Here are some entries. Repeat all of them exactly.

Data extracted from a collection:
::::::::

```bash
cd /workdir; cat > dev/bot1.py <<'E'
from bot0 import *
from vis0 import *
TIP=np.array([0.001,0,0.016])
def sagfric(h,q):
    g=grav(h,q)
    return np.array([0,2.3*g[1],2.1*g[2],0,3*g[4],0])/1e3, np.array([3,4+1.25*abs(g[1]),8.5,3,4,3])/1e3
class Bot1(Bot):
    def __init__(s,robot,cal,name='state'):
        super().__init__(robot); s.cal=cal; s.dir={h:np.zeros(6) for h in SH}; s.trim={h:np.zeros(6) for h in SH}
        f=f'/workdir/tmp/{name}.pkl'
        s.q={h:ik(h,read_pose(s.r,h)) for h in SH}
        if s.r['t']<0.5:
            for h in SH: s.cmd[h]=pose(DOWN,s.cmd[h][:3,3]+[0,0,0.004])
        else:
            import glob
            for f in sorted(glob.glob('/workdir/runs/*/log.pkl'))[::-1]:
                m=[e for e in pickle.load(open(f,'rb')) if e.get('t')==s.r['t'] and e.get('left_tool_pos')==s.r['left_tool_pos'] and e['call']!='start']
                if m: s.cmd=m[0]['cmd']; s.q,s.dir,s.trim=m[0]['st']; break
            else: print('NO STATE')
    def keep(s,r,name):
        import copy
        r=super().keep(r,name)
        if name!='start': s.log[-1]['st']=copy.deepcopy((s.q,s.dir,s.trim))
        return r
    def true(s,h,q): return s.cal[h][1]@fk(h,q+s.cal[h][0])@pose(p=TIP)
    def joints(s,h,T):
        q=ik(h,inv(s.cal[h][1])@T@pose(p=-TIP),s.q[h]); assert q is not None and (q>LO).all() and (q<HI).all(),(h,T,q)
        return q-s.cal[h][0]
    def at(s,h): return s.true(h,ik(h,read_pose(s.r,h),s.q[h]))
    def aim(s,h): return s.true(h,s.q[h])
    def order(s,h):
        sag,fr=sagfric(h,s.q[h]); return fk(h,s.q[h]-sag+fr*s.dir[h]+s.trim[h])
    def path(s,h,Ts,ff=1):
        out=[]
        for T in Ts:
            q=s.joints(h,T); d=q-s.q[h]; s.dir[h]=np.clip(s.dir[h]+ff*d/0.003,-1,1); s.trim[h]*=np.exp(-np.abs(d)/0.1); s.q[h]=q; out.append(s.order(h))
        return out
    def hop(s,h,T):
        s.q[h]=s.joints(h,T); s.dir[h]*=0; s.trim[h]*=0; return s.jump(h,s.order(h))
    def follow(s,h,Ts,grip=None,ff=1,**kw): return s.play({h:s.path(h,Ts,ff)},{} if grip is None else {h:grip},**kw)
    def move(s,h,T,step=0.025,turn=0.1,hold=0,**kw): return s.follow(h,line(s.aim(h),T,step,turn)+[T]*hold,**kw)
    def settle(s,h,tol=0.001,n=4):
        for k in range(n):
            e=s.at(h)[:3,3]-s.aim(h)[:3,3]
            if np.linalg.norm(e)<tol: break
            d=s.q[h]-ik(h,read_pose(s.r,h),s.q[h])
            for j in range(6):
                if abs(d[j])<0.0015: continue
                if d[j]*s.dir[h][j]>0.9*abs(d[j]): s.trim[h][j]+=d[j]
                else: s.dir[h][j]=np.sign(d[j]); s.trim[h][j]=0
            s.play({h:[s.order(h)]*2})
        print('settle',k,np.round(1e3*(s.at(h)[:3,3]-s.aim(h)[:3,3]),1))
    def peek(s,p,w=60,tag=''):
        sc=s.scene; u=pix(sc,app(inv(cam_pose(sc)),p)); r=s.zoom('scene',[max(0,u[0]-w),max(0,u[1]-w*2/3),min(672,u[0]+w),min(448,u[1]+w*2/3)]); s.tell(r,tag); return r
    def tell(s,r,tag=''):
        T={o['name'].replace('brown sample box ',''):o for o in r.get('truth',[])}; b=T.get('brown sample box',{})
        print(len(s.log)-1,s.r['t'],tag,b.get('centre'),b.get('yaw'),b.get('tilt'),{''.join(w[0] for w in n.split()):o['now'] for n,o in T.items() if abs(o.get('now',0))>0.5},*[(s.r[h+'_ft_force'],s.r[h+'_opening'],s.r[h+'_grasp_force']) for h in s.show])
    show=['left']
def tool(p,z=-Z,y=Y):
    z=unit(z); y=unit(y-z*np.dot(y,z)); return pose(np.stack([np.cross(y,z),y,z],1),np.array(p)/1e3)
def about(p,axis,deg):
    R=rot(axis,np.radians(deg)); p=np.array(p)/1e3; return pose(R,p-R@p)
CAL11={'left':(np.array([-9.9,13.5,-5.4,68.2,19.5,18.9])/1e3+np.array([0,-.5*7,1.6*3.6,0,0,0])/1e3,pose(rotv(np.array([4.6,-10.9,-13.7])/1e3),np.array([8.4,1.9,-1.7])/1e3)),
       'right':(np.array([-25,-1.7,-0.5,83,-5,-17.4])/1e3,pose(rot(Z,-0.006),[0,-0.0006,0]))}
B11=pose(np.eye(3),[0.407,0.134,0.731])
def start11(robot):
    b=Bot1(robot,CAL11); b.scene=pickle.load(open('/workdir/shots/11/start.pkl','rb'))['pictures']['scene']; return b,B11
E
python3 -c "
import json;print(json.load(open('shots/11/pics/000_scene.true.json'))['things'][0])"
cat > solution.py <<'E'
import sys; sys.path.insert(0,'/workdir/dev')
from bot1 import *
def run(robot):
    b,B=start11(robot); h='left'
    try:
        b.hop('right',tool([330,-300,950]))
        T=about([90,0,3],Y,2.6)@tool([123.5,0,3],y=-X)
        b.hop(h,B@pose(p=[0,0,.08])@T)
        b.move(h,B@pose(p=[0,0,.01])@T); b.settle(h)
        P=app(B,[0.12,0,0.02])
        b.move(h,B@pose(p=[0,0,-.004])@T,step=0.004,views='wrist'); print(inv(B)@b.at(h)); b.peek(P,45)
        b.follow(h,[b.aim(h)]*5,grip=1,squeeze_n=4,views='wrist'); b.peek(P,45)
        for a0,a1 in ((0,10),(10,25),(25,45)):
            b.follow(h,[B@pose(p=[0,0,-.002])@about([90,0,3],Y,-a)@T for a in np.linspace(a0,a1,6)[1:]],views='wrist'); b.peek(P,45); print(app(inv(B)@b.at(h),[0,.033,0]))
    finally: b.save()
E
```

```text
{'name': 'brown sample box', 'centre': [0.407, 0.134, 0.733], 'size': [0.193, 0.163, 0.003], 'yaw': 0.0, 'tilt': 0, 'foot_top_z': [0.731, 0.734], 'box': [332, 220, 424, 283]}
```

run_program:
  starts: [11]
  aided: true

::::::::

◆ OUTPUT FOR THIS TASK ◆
```bash
cd /workdir; cat > dev/bot1.py <<'E'
from bot0 import *
from vis0 import *
TIP=np.array([0.001,0,0.016])
def sagfric(h,q):
    g=grav(h,q)
    return np.array([0,2.3*g[1],2.1*g[2],0,3*g[4],0])/1e3, np.array([3,4+1.25*abs(g[1]),8.5,3,4,3])/1e3
class Bot1(Bot):
    def __init__(s,robot,cal,name='state'):
        super().__init__(robot); s.cal=cal; s.dir={h:np.zeros(6) for h in SH}; s.trim={h:np.zeros(6) for h in SH}
        f=f'/workdir/tmp/{name}.pkl'
        s.q={h:ik(h,read_pose(s.r,h)) for h in SH}
        if s.r['t']<0.5:
            for h in SH: s.cmd[h]=pose(DOWN,s.cmd[h][:3,3]+[0,0,0.004])
        else:
            import glob
            for f in sorted(glob.glob('/workdir/runs/*/log.pkl'))[::-1]:
                m=[e for e in pickle.load(open(f,'rb')) if e.get('t')==s.r['t'] and e.get('left_tool_pos')==s.r['left_tool_pos'] and e['call']!='start']
                if m: s.cmd=m[0]['cmd']; s.q,s.dir,s.trim=m[0]['st']; break
            else: print('NO STATE')
    def keep(s,r,name):
        import copy
        r=super().keep(r,name)
        if name!='start': s.log[-1]['st']=copy.deepcopy((s.q,s.dir,s.trim))
        return r
    def true(s,h,q): return s.cal[h][1]@fk(h,q+s.cal[h][0])@pose(p=TIP)
    def joints(s,h,T):
        q=ik(h,inv(s.cal[h][1])@T@pose(p=-TIP),s.q[h]); assert q is not None and (q>LO).all() and (q<HI).all(),(h,T,q)
        return q-s.cal[h][0]
    def at(s,h): return s.true(h,ik(h,read_pose(s.r,h),s.q[h]))
    def aim(s,h): return s.true(h,s.q[h])
    def order(s,h):
        sag,fr=sagfric(h,s.q[h]); return fk(h,s.q[h]-sag+fr*s.dir[h]+s.trim[h])
    def path(s,h,Ts,ff=1):
        out=[]
        for T in Ts:
            q=s.joints(h,T); d=q-s.q[h]; s.dir[h]=np.clip(s.dir[h]+ff*d/0.003,-1,1); s.trim[h]*=np.exp(-np.abs(d)/0.1); s.q[h]=q; out.append(s.order(h))
        return out
    def hop(s,h,T):
        s.q[h]=s.joints(h,T); s.dir[h]*=0; s.trim[h]*=0; return s.jump(h,s.order(h))
    def follow(s,h,Ts,grip=None,ff=1,**kw): return s.play({h:s.path(h,Ts,ff)},{} if grip is None else {h:grip},**kw)
    def move(s,h,T,step=0.025,turn=0.1,hold=0,**kw): return s.follow(h,line(s.aim(h),T,step,turn)+[T]*hold,**kw)
    def settle(s,h,tol=0.001,n=4):
        for k in range(n):
            e=s.at(h)[:3,3]-s.aim(h)[:3,3]
            if np.linalg.norm(e)<tol: break
            d=s.q[h]-ik(h,read_pose(s.r,h),s.q[h])
            for j in range(6):
                if abs(d[j])<0.0015: continue
                if d[j]*s.dir[h][j]>0.9*abs(d[j]): s.trim[h][j]+=d[j]
                else: s.dir[h][j]=np.sign(d[j]); s.trim[h][j]=0
            s.play({h:[s.order(h)]*2})
        print('settle',k,np.round(1e3*(s.at(h)[:3,3]-s.aim(h)[:3,3]),1))
    def peek(s,p,w=60,tag=''):
        sc=s.scene; u=pix(sc,app(inv(cam_pose(sc)),p)); r=s.zoom('scene',[max(0,u[0]-w),max(0,u[1]-w*2/3),min(672,u[0]+w),min(448,u[1]+w*2/3)]); s.tell(r,tag); return r
    def tell(s,r,tag=''):
        T={o['name'].replace('brown sample box ',''):o for o in r.get('truth',[])}; b=T.get('brown sample box',{})
        print(len(s.log)-1,s.r['t'],tag,b.get('centre'),b.get('yaw'),b.get('tilt'),{''.join(w[0] for w in n.split()):o['now'] for n,o in T.items() if abs(o.get('now',0))>0.5},*[(s.r[h+'_ft_force'],s.r[h+'_opening'],s.r[h+'_grasp_force']) for h in s.show])
    show=['left']
def tool(p,z=-Z,y=Y):
    z=unit(z); y=unit(y-z*np.dot(y,z)); return pose(np.stack([np.cross(y,z),y,z],1),np.array(p)/1e3)
def about(p,axis,deg):
    R=rot(axis,np.radians(deg)); p=np.array(p)/1e3; return pose(R,p-R@p)
CAL11={'left':(np.array([-9.9,13.5,-5.4,68.2,19.5,18.9])/1e3+np.array([0,-.5*7,1.6*3.6,0,0,0])/1e3,pose(rotv(np.array([4.6,-10.9,-13.7])/1e3),np.array([8.4,1.9,-1.7])/1e3)),
       'right':(np.array([-25,-1.7,-0.5,83,-5,-17.4])/1e3,pose(rot(Z,-0.006),[0,-0.0006,0]))}
B11=pose(np.eye(3),[0.407,0.134,0.731])
def start11(robot):
    b=Bot1(robot,CAL11); b.scene=pickle.load(open('/workdir/shots/11/start.pkl','rb'))['pictures']['scene']; return b,B11
E
python3 -c "
import json;print(json.load(open('shots/11/pics/000_scene.true.json'))['things'][0])"
cat > solution.py <<'E'
import sys; sys.path.insert(0,'/workdir/dev')
from bot1 import *
def run(robot):
    b,B=start11(robot); h='left'
    try:
        b.hop('right',tool([330,-300,950]))
        T=about([90,0,3],Y,2.6)@tool([123.5,0,3],y=-X)
        b.hop(h,B@pose(p=[0,0,.08])@T)
        b.move(h,B@pose(p=[0,0,.01])@T); b.settle(h)
        P=app(B,[0.12,0,0.02])
        b.move(h,B@pose(p=[0,0,-.004])@T,step=0.004,views='wrist'); print(inv(B)@b.at(h)); b.peek(P,45)
        b.follow(h,[b.aim(h)]*5,grip=1,squeeze_n=4,views='wrist'); b.peek(P,45)
        for a0,a1 in ((0,10),(10,25),(25,45)):
            b.follow(h,[B@pose(p=[0,0,-.002])@about([90,0,3],Y,-a)@T for a in np.linspace(a0,a1,6)[1:]],views='wrist'); b.peek(P,45); print(app(inv(B)@b.at(h),[0,.033,0]))
    finally: b.save()
E
```

```text
{'name': 'brown sample box', 'centre': [0.407, 0.134, 0.733], 'size': [0.193, 0.163, 0.003], 'yaw': 0.0, 'tilt': 0, 'foot_top_z': [0.731, 0.734], 'box': [332, 220, 424, 283]}
```

run_program:
  starts: [11]
  aided: true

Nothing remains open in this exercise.